Остановились мы в Лоскутной гостинице, тогда только что открывшейся. Номер заняли на самом верху. Убранство номера произвело на меня сильное впечатление. Стол мраморный. Умывальник — не какие-нибудь кувшин с чашкой, а с педалью. Что-то надо надавить, надавить внизу, а вверху сейчас же брызнет вода из золоченого дельфина. После пристального изучения я открыл секрет этой механики, но на дельфина, который выбрасывал воду точно живой, я не мог досыта наглядеться. Кровать была до такой степени мягкая, что было удивительно, как это не проваливаются насквозь. Но поразительней всего была фотогеновая лампа, в то время в провинции неизвестная. Об этих лампах только читали в отделах «происшествий», а происшествия всё были страшные: взрывы, ожоги, пожары.

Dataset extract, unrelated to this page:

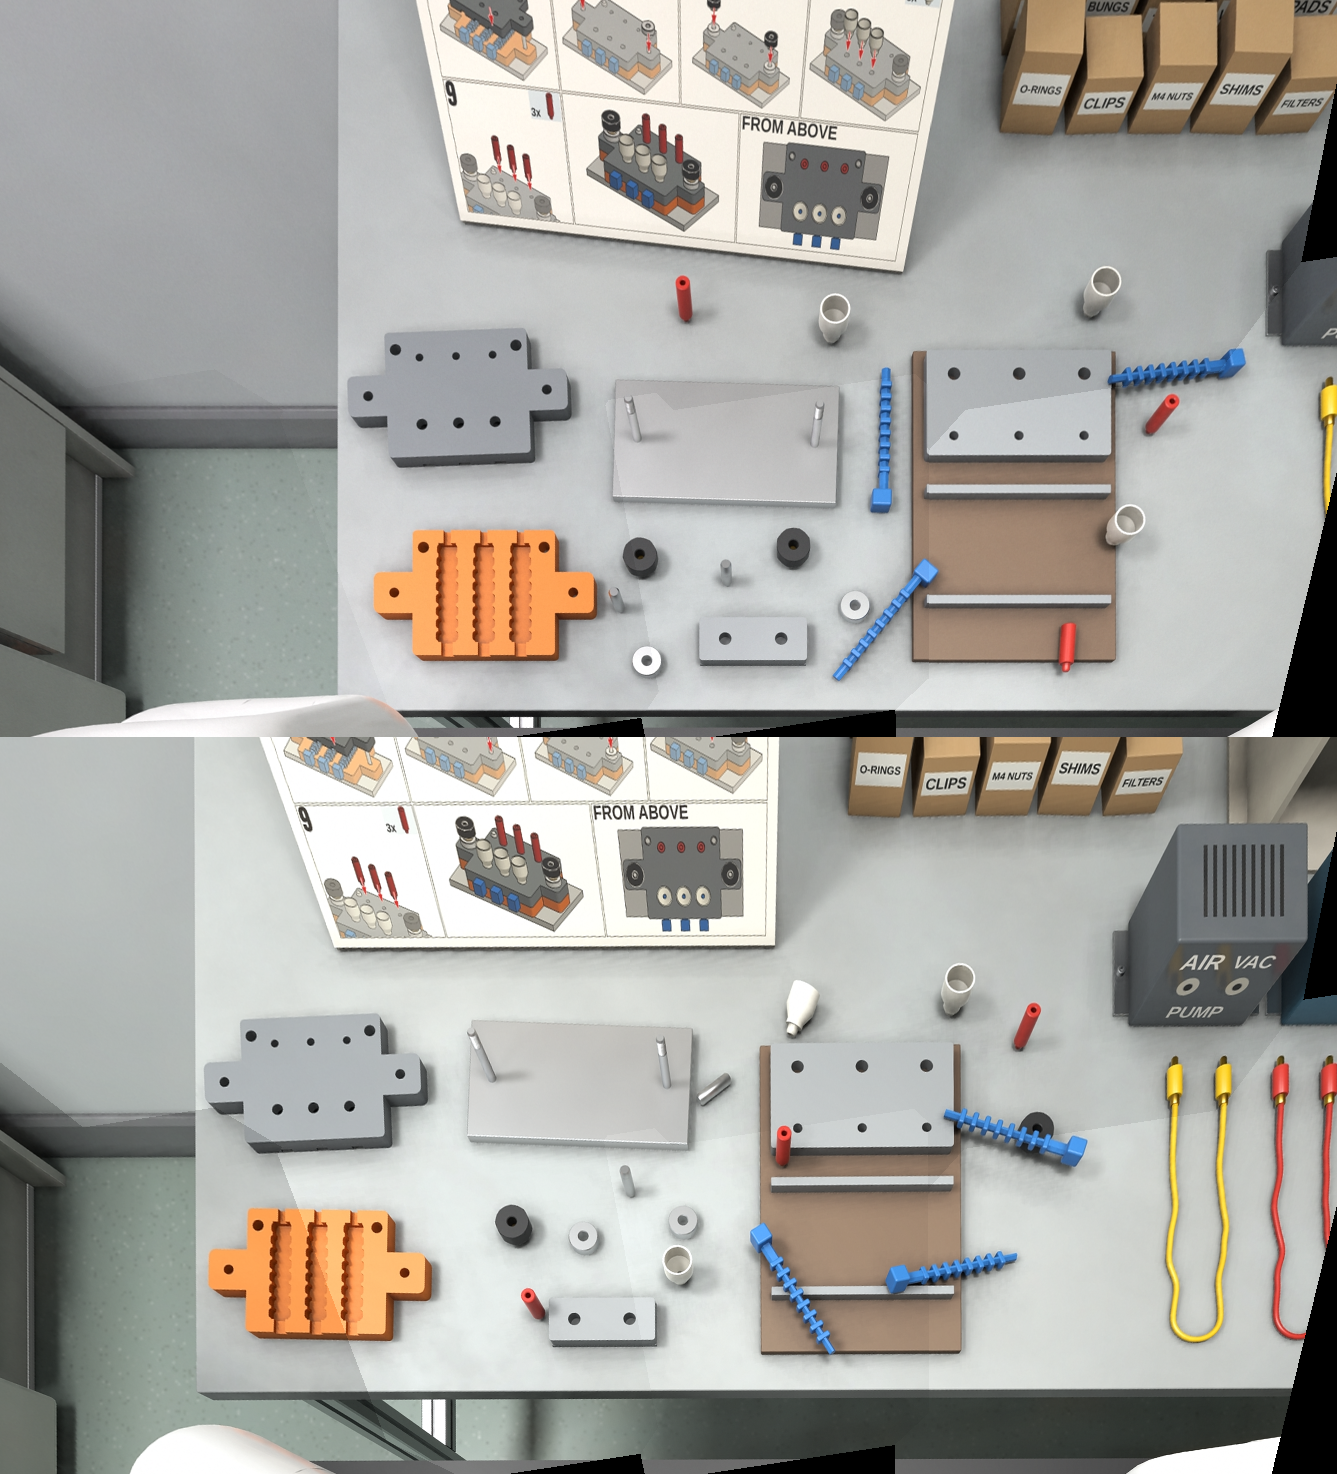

Лампа Лоскутной гостиницы бережно и с опасением была отставлена в дальний угол и служила предметом только моего удивления пред её винтиками, решёткой, фитилем, таинственно выдвигавшимся и прятавшимся, и стеклом, трубочкою. Мне запретили «трогать» лампу, но, разумеется, я ее всё-таки трогал. Ведь, природа запретила вход к северному полюсу, а любознательный человек так вот туда и лезет.